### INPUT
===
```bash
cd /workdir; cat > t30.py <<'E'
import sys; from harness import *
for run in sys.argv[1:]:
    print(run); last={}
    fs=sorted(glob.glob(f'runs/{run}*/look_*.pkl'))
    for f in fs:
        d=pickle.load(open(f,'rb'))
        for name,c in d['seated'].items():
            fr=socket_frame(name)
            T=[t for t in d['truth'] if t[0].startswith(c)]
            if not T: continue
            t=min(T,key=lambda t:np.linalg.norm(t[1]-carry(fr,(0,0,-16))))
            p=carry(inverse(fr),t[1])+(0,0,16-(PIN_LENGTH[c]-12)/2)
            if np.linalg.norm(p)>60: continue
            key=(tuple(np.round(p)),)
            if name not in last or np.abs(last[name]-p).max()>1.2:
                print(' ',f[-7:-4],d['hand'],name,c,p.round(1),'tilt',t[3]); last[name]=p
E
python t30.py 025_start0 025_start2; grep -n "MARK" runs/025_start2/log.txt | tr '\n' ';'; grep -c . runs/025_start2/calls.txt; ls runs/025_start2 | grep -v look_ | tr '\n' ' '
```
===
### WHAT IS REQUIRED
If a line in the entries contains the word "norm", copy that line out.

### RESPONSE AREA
            t=min(T,key=lambda t:np.linalg.norm(t[1]-carry(fr,(0,0,-16))))
            if np.linalg.norm(p)>60: continue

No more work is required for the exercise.